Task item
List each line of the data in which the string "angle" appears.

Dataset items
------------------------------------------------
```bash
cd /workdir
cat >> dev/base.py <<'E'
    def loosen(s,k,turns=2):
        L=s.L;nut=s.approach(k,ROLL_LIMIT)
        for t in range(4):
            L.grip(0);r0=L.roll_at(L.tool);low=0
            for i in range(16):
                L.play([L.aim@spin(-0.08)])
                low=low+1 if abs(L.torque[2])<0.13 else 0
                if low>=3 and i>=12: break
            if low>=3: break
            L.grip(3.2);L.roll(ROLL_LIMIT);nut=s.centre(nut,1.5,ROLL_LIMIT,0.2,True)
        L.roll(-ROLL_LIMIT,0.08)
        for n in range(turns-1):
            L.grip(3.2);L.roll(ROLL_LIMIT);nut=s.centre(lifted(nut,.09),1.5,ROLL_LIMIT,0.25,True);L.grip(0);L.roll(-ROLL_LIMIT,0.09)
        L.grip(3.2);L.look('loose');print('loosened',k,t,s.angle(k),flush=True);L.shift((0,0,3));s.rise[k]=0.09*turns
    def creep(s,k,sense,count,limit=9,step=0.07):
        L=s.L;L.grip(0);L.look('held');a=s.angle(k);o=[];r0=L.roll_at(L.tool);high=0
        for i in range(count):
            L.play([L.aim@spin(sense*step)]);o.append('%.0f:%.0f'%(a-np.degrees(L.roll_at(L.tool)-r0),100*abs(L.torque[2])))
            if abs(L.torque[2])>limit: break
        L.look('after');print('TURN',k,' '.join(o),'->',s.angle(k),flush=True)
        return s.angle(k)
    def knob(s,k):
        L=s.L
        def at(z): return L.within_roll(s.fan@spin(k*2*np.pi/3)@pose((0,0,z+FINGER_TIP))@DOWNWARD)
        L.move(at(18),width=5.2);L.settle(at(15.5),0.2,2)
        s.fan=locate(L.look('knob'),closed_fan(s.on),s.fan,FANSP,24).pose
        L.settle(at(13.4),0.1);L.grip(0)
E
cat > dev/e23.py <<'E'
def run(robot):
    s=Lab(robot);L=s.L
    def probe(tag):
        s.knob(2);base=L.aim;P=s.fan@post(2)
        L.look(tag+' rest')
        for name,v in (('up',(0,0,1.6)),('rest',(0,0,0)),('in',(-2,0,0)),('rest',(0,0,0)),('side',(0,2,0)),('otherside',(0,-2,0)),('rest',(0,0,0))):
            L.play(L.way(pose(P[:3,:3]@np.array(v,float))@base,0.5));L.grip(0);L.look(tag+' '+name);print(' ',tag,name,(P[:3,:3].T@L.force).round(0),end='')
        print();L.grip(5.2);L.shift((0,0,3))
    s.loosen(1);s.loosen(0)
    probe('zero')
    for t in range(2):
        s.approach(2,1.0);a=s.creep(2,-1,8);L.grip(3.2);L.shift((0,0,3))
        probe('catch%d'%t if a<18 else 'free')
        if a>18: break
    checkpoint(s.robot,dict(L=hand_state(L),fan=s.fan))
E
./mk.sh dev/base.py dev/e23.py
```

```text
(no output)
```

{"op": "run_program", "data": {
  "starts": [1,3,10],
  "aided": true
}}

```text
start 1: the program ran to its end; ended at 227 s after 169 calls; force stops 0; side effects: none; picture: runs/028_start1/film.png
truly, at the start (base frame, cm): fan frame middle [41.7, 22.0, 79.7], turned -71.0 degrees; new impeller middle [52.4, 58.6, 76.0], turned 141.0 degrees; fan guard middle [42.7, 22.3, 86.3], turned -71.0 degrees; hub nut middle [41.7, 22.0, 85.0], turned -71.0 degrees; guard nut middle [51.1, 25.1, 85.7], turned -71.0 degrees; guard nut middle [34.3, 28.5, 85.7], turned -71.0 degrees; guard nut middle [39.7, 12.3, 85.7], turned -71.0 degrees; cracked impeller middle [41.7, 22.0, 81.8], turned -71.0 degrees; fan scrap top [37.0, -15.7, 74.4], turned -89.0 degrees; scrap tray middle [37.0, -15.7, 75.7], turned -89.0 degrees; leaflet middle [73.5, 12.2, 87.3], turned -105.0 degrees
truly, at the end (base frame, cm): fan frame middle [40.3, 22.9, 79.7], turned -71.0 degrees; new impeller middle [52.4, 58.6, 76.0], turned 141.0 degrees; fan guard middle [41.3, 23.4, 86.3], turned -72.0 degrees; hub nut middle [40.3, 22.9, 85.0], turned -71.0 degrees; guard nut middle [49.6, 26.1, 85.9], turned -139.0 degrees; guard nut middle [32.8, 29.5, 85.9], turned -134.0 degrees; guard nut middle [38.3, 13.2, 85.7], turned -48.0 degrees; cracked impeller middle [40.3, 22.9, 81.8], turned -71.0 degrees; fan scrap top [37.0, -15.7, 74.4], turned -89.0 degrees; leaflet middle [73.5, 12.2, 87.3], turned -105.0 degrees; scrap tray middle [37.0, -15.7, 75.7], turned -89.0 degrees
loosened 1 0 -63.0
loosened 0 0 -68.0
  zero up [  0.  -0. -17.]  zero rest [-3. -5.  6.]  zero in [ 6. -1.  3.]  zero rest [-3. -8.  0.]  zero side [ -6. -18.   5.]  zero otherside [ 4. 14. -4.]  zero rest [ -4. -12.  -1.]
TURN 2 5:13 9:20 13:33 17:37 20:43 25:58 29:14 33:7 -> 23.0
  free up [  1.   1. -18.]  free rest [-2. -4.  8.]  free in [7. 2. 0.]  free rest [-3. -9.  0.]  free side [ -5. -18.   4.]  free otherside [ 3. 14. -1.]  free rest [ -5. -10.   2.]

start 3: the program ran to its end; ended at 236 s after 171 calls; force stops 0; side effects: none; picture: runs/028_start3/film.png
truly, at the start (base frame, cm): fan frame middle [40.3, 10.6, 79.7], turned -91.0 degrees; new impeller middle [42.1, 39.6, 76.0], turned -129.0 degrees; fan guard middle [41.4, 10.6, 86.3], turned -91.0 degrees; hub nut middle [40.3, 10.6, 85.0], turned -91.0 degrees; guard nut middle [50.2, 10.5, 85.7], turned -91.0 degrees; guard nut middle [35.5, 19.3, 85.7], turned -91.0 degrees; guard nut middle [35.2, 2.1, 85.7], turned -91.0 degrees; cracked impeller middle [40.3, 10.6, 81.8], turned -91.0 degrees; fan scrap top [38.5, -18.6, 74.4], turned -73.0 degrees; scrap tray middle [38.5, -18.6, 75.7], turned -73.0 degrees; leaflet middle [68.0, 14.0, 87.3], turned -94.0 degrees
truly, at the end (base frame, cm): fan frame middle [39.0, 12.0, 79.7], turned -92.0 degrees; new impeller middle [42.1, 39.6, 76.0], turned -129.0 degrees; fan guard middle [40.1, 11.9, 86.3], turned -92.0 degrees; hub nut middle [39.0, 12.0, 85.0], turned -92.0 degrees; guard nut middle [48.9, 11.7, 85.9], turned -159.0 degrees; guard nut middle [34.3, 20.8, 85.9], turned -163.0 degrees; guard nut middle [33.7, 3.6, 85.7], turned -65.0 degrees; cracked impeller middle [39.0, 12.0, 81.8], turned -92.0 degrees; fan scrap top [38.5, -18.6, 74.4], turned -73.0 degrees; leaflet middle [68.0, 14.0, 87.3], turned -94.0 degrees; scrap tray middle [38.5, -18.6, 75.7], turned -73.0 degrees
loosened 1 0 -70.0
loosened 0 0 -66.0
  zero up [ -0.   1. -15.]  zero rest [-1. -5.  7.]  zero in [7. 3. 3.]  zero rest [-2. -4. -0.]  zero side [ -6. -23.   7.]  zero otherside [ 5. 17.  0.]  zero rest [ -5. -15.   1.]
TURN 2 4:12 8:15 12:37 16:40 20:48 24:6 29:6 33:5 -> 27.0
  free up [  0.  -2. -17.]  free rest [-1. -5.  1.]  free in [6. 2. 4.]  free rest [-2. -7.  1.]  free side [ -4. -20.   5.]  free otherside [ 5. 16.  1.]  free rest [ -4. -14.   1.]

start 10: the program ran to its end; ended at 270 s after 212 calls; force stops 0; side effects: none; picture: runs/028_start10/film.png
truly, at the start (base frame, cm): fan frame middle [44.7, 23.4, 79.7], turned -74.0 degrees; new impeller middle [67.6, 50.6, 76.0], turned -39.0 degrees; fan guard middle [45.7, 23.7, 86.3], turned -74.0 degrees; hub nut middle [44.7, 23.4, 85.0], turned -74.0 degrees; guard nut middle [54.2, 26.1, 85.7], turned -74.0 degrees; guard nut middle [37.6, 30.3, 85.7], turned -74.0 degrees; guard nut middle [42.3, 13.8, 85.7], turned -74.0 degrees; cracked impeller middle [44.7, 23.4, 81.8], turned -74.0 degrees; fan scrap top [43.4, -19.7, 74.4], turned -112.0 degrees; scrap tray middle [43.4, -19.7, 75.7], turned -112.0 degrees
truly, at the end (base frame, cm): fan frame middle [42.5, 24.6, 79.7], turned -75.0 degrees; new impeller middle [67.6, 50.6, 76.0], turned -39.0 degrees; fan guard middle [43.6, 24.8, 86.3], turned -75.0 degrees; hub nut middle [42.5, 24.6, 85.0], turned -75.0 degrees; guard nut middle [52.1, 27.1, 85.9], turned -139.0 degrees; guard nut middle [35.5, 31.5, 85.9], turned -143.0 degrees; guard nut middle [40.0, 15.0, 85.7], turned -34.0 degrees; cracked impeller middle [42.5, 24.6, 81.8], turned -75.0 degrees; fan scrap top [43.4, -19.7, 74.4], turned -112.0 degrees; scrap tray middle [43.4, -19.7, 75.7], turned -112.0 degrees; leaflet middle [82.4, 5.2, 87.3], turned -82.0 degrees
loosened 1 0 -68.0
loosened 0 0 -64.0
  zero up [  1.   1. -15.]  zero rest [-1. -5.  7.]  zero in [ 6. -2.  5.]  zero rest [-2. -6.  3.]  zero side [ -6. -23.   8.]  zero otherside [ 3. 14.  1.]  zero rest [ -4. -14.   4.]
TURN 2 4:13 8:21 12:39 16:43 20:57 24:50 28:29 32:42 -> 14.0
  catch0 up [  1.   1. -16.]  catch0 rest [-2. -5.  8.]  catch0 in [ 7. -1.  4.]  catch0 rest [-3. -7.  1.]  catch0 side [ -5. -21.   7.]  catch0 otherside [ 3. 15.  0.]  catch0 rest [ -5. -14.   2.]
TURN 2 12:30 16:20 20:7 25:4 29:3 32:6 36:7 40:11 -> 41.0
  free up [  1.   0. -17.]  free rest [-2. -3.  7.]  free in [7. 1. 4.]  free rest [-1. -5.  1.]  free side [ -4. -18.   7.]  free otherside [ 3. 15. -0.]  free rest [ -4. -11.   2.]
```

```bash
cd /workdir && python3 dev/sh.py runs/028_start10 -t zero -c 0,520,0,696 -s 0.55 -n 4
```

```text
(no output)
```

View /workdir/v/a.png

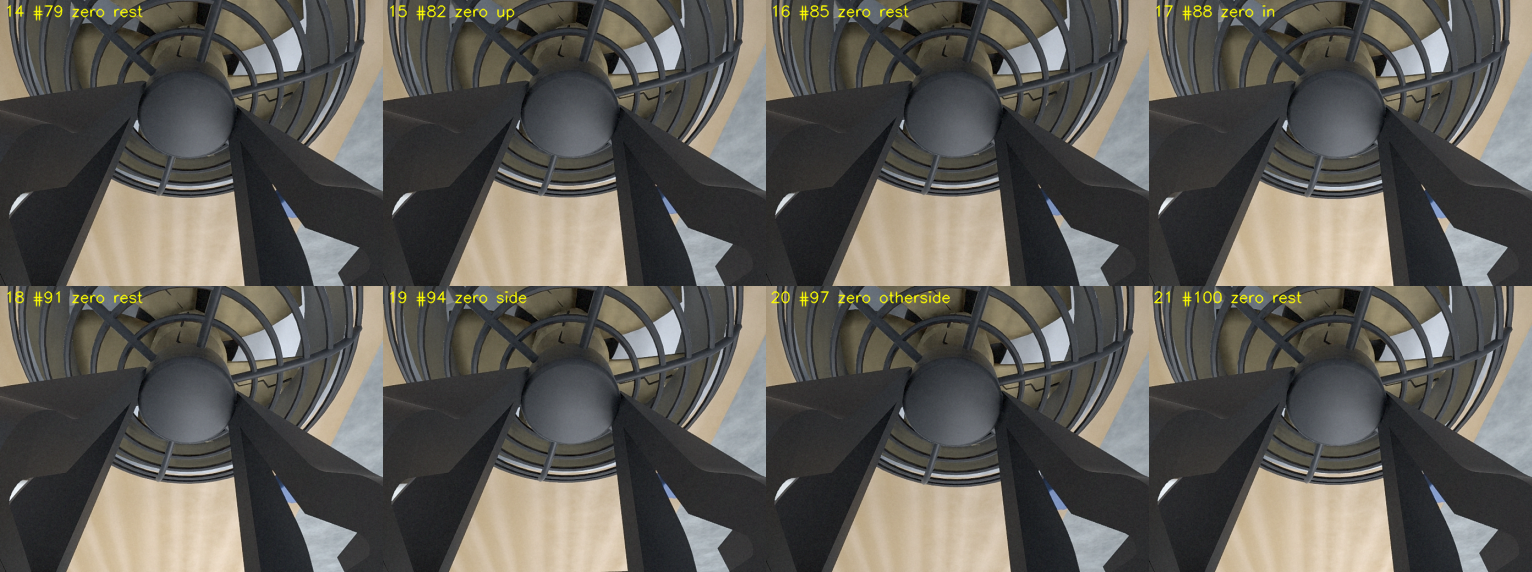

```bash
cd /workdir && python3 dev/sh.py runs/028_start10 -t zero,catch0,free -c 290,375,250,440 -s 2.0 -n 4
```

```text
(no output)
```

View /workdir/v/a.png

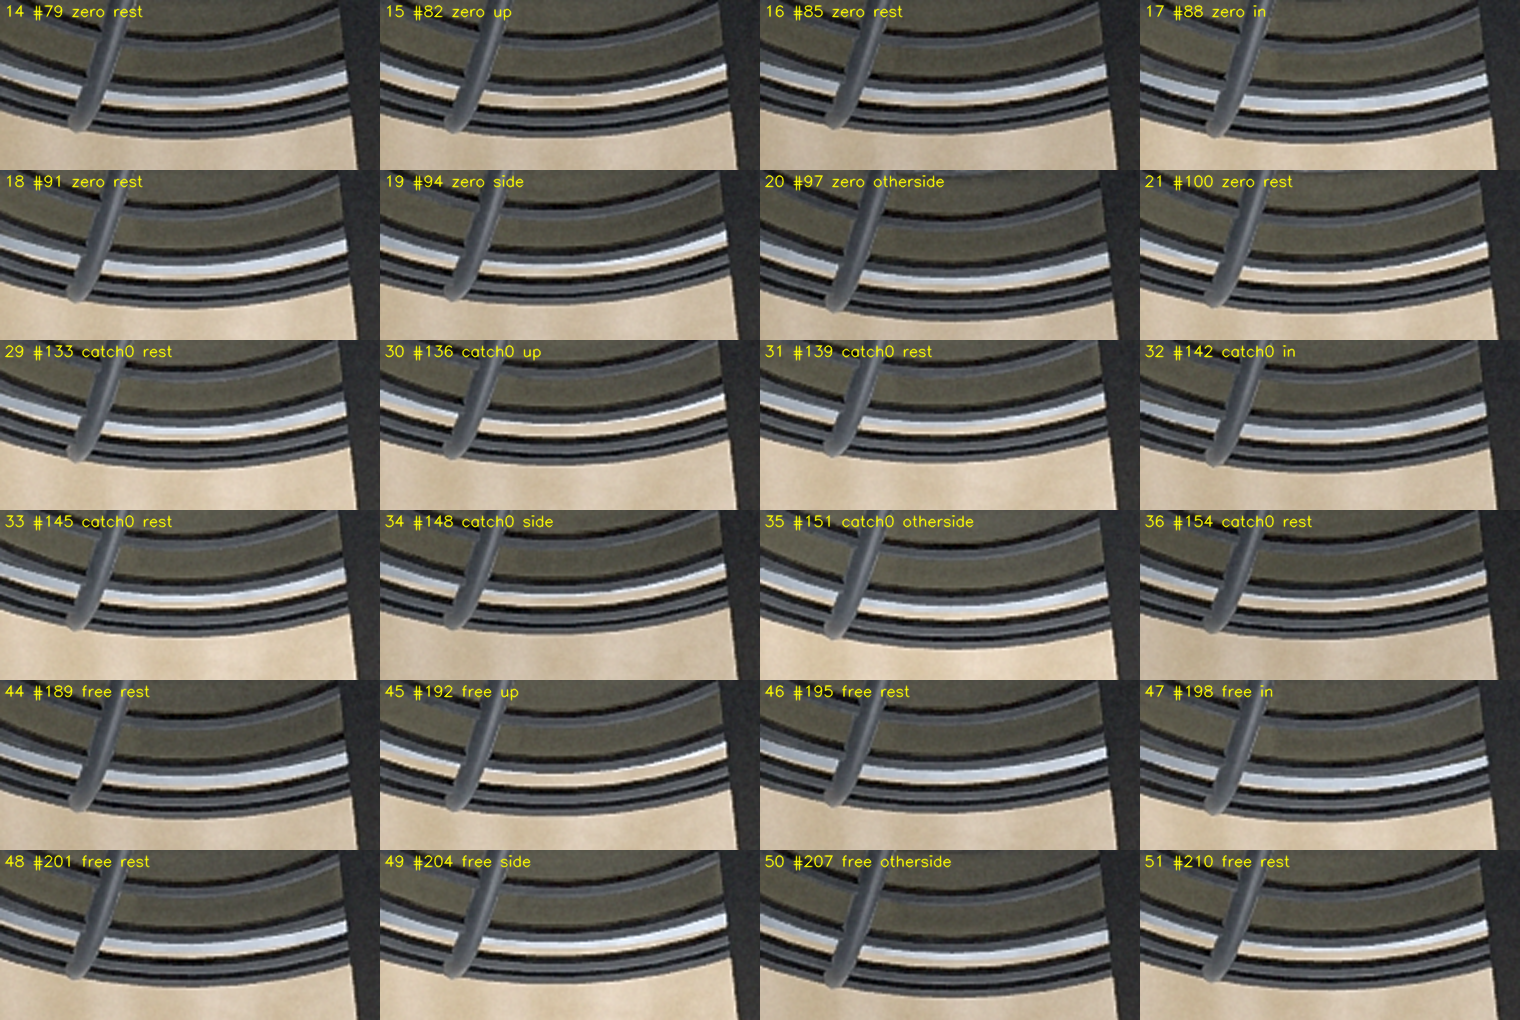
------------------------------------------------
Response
        L.grip(3.2);L.look('loose');print('loosened',k,t,s.angle(k),flush=True);L.shift((0,0,3));s.rise[k]=0.09*turns
        L=s.L;L.grip(0);L.look('held');a=s.angle(k);o=[];r0=L.roll_at(L.tool);high=0
        L.look('after');print('TURN',k,' '.join(o),'->',s.angle(k),flush=True)
        return s.angle(k)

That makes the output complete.